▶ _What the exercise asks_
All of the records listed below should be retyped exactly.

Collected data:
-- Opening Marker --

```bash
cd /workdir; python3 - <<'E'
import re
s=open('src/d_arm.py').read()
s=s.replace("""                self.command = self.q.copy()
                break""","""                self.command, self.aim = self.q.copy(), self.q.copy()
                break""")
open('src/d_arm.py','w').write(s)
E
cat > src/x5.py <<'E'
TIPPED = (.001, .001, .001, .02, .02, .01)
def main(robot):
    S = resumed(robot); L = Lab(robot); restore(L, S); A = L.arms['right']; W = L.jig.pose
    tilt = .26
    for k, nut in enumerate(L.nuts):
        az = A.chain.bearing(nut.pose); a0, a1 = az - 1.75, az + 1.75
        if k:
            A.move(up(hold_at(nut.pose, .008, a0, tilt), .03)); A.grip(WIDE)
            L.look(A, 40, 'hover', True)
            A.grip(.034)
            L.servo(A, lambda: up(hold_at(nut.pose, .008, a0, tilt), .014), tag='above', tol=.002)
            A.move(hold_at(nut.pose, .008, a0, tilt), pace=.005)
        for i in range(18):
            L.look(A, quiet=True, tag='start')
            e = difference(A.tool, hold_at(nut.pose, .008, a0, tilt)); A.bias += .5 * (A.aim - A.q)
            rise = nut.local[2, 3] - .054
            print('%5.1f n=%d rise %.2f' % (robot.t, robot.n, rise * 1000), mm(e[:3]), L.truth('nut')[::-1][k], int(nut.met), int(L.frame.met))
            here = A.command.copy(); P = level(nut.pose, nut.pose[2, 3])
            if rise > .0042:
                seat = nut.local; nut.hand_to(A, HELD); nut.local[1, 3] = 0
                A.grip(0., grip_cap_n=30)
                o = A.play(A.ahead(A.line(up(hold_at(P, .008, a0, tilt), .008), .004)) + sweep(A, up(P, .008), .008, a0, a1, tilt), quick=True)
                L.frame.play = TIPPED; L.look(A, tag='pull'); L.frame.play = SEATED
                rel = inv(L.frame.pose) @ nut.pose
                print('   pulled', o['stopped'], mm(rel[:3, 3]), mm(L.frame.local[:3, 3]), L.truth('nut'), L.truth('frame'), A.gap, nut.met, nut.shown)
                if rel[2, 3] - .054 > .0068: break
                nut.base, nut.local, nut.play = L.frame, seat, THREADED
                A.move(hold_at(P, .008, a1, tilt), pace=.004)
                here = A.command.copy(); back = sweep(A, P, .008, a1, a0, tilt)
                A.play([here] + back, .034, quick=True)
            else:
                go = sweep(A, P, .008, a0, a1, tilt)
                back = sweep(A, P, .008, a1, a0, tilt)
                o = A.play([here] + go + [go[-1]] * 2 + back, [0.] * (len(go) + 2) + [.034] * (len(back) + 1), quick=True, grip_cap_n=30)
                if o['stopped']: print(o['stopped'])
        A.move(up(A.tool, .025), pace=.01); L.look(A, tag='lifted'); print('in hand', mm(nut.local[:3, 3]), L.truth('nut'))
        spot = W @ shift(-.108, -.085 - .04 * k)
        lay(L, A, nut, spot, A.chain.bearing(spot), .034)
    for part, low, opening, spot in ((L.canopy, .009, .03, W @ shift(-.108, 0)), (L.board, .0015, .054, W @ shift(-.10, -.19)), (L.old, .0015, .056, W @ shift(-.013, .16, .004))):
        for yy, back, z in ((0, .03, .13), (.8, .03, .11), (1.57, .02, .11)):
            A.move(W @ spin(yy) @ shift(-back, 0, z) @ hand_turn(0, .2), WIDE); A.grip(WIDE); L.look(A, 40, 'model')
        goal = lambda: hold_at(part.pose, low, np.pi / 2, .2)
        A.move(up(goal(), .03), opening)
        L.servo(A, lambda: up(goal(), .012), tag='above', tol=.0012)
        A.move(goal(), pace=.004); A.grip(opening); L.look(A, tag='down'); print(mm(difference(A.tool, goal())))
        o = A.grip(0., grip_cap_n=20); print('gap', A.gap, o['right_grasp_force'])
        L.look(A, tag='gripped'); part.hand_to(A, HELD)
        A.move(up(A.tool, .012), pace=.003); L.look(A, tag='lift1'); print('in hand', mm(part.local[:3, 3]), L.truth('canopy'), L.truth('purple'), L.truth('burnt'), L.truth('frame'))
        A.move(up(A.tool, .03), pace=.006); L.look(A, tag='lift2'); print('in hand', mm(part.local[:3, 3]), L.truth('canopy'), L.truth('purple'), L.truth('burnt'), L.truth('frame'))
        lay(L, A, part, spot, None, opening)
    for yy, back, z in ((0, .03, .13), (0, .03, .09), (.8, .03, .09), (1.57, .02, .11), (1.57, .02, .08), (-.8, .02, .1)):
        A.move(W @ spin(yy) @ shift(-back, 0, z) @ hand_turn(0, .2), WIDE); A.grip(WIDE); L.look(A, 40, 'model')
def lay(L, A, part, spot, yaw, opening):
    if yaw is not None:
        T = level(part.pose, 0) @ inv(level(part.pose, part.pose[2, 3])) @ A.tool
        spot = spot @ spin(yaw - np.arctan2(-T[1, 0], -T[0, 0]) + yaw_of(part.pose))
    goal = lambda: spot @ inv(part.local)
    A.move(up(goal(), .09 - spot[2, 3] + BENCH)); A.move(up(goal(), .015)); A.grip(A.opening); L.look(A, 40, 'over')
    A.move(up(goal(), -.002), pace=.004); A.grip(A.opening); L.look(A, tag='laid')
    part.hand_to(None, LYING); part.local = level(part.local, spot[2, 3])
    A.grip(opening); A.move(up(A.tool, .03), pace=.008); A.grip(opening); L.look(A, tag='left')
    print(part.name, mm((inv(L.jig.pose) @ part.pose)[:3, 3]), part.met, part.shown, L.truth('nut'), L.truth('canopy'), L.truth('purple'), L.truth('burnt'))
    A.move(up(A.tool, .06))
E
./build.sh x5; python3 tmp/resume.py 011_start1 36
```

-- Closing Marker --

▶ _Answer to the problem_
```bash
cd /workdir; python3 - <<'E'
import re
s=open('src/d_arm.py').read()
s=s.replace("""                self.command = self.q.copy()
                break""","""                self.command, self.aim = self.q.copy(), self.q.copy()
                break""")
open('src/d_arm.py','w').write(s)
E
cat > src/x5.py <<'E'
TIPPED = (.001, .001, .001, .02, .02, .01)
def main(robot):
    S = resumed(robot); L = Lab(robot); restore(L, S); A = L.arms['right']; W = L.jig.pose
    tilt = .26
    for k, nut in enumerate(L.nuts):
        az = A.chain.bearing(nut.pose); a0, a1 = az - 1.75, az + 1.75
        if k:
            A.move(up(hold_at(nut.pose, .008, a0, tilt), .03)); A.grip(WIDE)
            L.look(A, 40, 'hover', True)
            A.grip(.034)
            L.servo(A, lambda: up(hold_at(nut.pose, .008, a0, tilt), .014), tag='above', tol=.002)
            A.move(hold_at(nut.pose, .008, a0, tilt), pace=.005)
        for i in range(18):
            L.look(A, quiet=True, tag='start')
            e = difference(A.tool, hold_at(nut.pose, .008, a0, tilt)); A.bias += .5 * (A.aim - A.q)
            rise = nut.local[2, 3] - .054
            print('%5.1f n=%d rise %.2f' % (robot.t, robot.n, rise * 1000), mm(e[:3]), L.truth('nut')[::-1][k], int(nut.met), int(L.frame.met))
            here = A.command.copy(); P = level(nut.pose, nut.pose[2, 3])
            if rise > .0042:
                seat = nut.local; nut.hand_to(A, HELD); nut.local[1, 3] = 0
                A.grip(0., grip_cap_n=30)
                o = A.play(A.ahead(A.line(up(hold_at(P, .008, a0, tilt), .008), .004)) + sweep(A, up(P, .008), .008, a0, a1, tilt), quick=True)
                L.frame.play = TIPPED; L.look(A, tag='pull'); L.frame.play = SEATED
                rel = inv(L.frame.pose) @ nut.pose
                print('   pulled', o['stopped'], mm(rel[:3, 3]), mm(L.frame.local[:3, 3]), L.truth('nut'), L.truth('frame'), A.gap, nut.met, nut.shown)
                if rel[2, 3] - .054 > .0068: break
                nut.base, nut.local, nut.play = L.frame, seat, THREADED
                A.move(hold_at(P, .008, a1, tilt), pace=.004)
                here = A.command.copy(); back = sweep(A, P, .008, a1, a0, tilt)
                A.play([here] + back, .034, quick=True)
            else:
                go = sweep(A, P, .008, a0, a1, tilt)
                back = sweep(A, P, .008, a1, a0, tilt)
                o = A.play([here] + go + [go[-1]] * 2 + back, [0.] * (len(go) + 2) + [.034] * (len(back) + 1), quick=True, grip_cap_n=30)
                if o['stopped']: print(o['stopped'])
        A.move(up(A.tool, .025), pace=.01); L.look(A, tag='lifted'); print('in hand', mm(nut.local[:3, 3]), L.truth('nut'))
        spot = W @ shift(-.108, -.085 - .04 * k)
        lay(L, A, nut, spot, A.chain.bearing(spot), .034)
    for part, low, opening, spot in ((L.canopy, .009, .03, W @ shift(-.108, 0)), (L.board, .0015, .054, W @ shift(-.10, -.19)), (L.old, .0015, .056, W @ shift(-.013, .16, .004))):
        for yy, back, z in ((0, .03, .13), (.8, .03, .11), (1.57, .02, .11)):
            A.move(W @ spin(yy) @ shift(-back, 0, z) @ hand_turn(0, .2), WIDE); A.grip(WIDE); L.look(A, 40, 'model')
        goal = lambda: hold_at(part.pose, low, np.pi / 2, .2)
        A.move(up(goal(), .03), opening)
        L.servo(A, lambda: up(goal(), .012), tag='above', tol=.0012)
        A.move(goal(), pace=.004); A.grip(opening); L.look(A, tag='down'); print(mm(difference(A.tool, goal())))
        o = A.grip(0., grip_cap_n=20); print('gap', A.gap, o['right_grasp_force'])
        L.look(A, tag='gripped'); part.hand_to(A, HELD)
        A.move(up(A.tool, .012), pace=.003); L.look(A, tag='lift1'); print('in hand', mm(part.local[:3, 3]), L.truth('canopy'), L.truth('purple'), L.truth('burnt'), L.truth('frame'))
        A.move(up(A.tool, .03), pace=.006); L.look(A, tag='lift2'); print('in hand', mm(part.local[:3, 3]), L.truth('canopy'), L.truth('purple'), L.truth('burnt'), L.truth('frame'))
        lay(L, A, part, spot, None, opening)
    for yy, back, z in ((0, .03, .13), (0, .03, .09), (.8, .03, .09), (1.57, .02, .11), (1.57, .02, .08), (-.8, .02, .1)):
        A.move(W @ spin(yy) @ shift(-back, 0, z) @ hand_turn(0, .2), WIDE); A.grip(WIDE); L.look(A, 40, 'model')
def lay(L, A, part, spot, yaw, opening):
    if yaw is not None:
        T = level(part.pose, 0) @ inv(level(part.pose, part.pose[2, 3])) @ A.tool
        spot = spot @ spin(yaw - np.arctan2(-T[1, 0], -T[0, 0]) + yaw_of(part.pose))
    goal = lambda: spot @ inv(part.local)
    A.move(up(goal(), .09 - spot[2, 3] + BENCH)); A.move(up(goal(), .015)); A.grip(A.opening); L.look(A, 40, 'over')
    A.move(up(goal(), -.002), pace=.004); A.grip(A.opening); L.look(A, tag='laid')
    part.hand_to(None, LYING); part.local = level(part.local, spot[2, 3])
    A.grip(opening); A.move(up(A.tool, .03), pace=.008); A.grip(opening); L.look(A, tag='left')
    print(part.name, mm((inv(L.jig.pose) @ part.pose)[:3, 3]), part.met, part.shown, L.truth('nut'), L.truth('canopy'), L.truth('purple'), L.truth('burnt'))
    A.move(up(A.tool, .06))
E
./build.sh x5; python3 tmp/resume.py 011_start1 36
```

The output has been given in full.